The body of a five-year-old boy has been recovered from a well in northern Morocco.
The boy, Rayan Awram, fell into the well at his village in the hills near Chefchaouen on Tuesday, triggering a huge rescue effort that engrossed the country.
Rescue teams recovered his body from the well this evening.
Two government officials said Rayan had died before rescuers managed to reach him.
Rescuers removed much of the adjacent hillside and tunnelled a horizontal passage into the well to reach the boy.
King Mohammed sent condolences to his parents, a statement carried by state media reported.
The complex and risky earth-moving operation had gripped residents of the North African kingdom and beyond, also sparking sympathy in neighbouring Algeria, a regional rival.
A camera inserted into the well where Rayan was stuck had shown him, from behind, lying on his side, said Abdelhadi Tamrani, an official in charge of the operation.
Thousands of people gathered and even camped in solidarity around the search site in recent days, where AFP reporters said the tension had been palpable.
The shaft, just 45 centimetres across, was too narrow to reach Rayan, and widening it was deemed too risky - so earth-movers dug a wide slope into the hill to reach him from the side.
The operation made the landscape resemble a construction site.

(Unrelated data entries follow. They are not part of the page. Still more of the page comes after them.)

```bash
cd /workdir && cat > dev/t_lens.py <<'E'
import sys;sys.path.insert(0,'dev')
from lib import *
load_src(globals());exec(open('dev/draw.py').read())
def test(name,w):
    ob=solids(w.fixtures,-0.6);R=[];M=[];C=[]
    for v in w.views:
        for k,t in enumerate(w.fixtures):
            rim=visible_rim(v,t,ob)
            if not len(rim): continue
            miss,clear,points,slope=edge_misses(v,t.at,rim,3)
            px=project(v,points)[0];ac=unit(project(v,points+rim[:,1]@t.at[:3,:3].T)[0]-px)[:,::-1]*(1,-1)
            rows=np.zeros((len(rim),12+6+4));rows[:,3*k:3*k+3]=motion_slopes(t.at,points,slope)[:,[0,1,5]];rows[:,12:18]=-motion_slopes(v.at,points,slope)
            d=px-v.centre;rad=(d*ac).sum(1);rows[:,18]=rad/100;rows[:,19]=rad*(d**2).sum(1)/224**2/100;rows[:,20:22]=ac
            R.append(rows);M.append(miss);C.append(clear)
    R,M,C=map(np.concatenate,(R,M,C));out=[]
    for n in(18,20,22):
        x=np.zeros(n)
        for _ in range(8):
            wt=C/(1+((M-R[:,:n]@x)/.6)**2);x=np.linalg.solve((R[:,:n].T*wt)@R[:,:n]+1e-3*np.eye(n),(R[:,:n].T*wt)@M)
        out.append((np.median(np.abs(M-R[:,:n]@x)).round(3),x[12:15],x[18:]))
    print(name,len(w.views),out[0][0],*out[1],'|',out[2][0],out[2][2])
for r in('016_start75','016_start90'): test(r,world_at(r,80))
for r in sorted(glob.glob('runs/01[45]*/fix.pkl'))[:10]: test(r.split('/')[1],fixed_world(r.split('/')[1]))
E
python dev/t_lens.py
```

It involved engineers and topographers, and was made more complex by the mix of rocky and sandy soils.
Overnight they worked non-stop under powerful floodlights that gave a gloomy air to the scene.

The incident echoed a tragedy in Spain in early 2019 when a two-year-old child died after falling into an abandoned well 25 centimetres wide and more than 70 metres deep.
Julen Rosello's body was recovered after a search and rescue operation that lasted 13 days.